Making a real difference
Bottiglierie relies on a network of volunteers to help with the daunting and important task of keeping food-insecure Mainers from being hungry. This fall, two of those are Dowling and Maddie McWilliams ’25, who are taking Freidenreich’s Faith, Class, and Community course. Each student is matched with one of five local organizations, the professor said. They are working in teams to volunteer and help leaders develop practical plans for the future as groups work to overcome technological and other challenges.
“The mandate was, ‘Can you help us? Can you find ways to have students make a real difference in our community?’ And that’s what the students have been trying to do,” Freidenreich said.
Dowling, 20, a biology major from Princeton, N.J., came to the cupboard on Halloween afternoon ready to work, though the specific tasks differ from week to week.

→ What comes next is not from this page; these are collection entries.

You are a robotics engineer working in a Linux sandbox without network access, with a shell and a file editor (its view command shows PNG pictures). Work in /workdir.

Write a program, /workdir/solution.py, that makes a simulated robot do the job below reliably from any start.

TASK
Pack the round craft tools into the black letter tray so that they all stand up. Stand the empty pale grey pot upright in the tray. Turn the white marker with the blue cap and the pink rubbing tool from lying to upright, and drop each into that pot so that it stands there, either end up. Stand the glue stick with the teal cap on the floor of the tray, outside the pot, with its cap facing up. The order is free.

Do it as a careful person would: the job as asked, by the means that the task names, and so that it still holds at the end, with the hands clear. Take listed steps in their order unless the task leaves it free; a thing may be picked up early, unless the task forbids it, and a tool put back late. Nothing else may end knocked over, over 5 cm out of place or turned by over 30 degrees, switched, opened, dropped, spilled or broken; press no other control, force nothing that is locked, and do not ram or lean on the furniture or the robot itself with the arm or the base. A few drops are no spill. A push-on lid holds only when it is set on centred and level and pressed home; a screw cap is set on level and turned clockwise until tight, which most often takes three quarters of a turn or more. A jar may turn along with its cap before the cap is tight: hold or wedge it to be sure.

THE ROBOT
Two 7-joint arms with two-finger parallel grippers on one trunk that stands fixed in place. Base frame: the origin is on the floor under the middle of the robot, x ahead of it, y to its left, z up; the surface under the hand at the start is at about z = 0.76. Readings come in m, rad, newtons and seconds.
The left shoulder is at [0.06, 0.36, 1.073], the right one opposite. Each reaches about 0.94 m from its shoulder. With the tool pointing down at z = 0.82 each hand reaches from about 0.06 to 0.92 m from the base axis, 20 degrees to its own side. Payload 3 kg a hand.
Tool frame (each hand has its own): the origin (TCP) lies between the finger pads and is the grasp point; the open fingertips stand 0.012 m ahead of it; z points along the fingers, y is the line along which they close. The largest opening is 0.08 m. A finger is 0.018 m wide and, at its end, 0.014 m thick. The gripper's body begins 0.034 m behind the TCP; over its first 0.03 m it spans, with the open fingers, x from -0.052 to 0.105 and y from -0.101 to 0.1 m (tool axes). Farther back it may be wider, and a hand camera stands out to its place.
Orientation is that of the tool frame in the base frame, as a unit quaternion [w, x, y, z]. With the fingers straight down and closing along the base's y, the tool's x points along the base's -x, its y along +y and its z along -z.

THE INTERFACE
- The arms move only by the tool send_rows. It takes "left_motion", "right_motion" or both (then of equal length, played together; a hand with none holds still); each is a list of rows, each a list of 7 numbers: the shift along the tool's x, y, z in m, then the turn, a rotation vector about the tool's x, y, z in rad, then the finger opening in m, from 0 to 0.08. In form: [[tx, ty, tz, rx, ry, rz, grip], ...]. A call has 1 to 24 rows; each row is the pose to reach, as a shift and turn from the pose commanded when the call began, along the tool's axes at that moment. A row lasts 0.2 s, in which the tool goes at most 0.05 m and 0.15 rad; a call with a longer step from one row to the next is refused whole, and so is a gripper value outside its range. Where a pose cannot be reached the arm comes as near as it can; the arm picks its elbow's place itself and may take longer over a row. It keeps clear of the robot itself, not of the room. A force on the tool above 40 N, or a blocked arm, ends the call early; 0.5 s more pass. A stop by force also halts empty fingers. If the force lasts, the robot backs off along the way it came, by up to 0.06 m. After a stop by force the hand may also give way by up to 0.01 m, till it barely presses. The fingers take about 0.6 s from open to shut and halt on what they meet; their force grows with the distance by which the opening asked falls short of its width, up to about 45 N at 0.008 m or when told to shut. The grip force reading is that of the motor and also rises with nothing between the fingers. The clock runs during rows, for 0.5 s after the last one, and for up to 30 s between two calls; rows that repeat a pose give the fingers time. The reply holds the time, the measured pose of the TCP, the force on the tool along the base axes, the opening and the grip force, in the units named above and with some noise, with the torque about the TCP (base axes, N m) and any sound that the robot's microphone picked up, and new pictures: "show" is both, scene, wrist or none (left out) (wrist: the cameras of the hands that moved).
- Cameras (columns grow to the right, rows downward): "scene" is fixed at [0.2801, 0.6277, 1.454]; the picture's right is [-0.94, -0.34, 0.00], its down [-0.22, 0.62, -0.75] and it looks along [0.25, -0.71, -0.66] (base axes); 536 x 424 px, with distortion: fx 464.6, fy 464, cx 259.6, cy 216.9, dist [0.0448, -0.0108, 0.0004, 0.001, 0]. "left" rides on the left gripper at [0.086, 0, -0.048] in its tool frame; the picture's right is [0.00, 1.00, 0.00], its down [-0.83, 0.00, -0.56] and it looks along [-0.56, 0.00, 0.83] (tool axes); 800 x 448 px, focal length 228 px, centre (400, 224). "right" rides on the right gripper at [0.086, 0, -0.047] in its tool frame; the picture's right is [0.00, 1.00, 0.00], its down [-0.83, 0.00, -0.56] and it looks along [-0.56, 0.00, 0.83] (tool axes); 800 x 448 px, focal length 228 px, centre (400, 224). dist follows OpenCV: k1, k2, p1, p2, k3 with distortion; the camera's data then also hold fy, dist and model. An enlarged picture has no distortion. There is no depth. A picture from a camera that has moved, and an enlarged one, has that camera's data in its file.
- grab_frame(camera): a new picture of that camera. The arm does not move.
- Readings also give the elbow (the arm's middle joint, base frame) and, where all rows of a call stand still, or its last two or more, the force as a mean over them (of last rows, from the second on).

“I never know quite what I’m going to do when I come in,” she said.
That day, she sat in a small room lined with shelves of cereal, canned goods, and staples to calculate the total numbers of pounds the cupboard received from different donors during the month of October. The final number was a mind-boggling 112,435 pounds, or 56 tons, of donated food.
For Dowling, who is interested in going into nursing or public health, working with the cupboard has been galvanizing.
Dowling appreciates the dedication that Bottiglierie and other volunteers bring to the work.
“This organization and a few others are great at giving people real autonomy over their choices,” she said. “That level of self-determination is an element of public health that we don’t talk about a lot.”
It’s been inspiring to see how the Winslow Community Cupboard has taken the grant she helped apply for and translate it into direct action that helps the community, Dowling said.
“I’m really hopeful and excited,” she said.
And for people like Cassie, a Winslow mom who went to Monument Street after seeing a Facebook post about the free food available there, the existence of the mobile food pantry has come as a relief. Rising prices have meant it’s harder for her to purchase the fruit and milk her toddler daughter likes to have every day.
“When I saw those items, I was excited,” she said, adding that the friendliness of the volunteers was an added boon. “It’s very warm and welcoming. You don’t feel the shame of walking up and getting help.”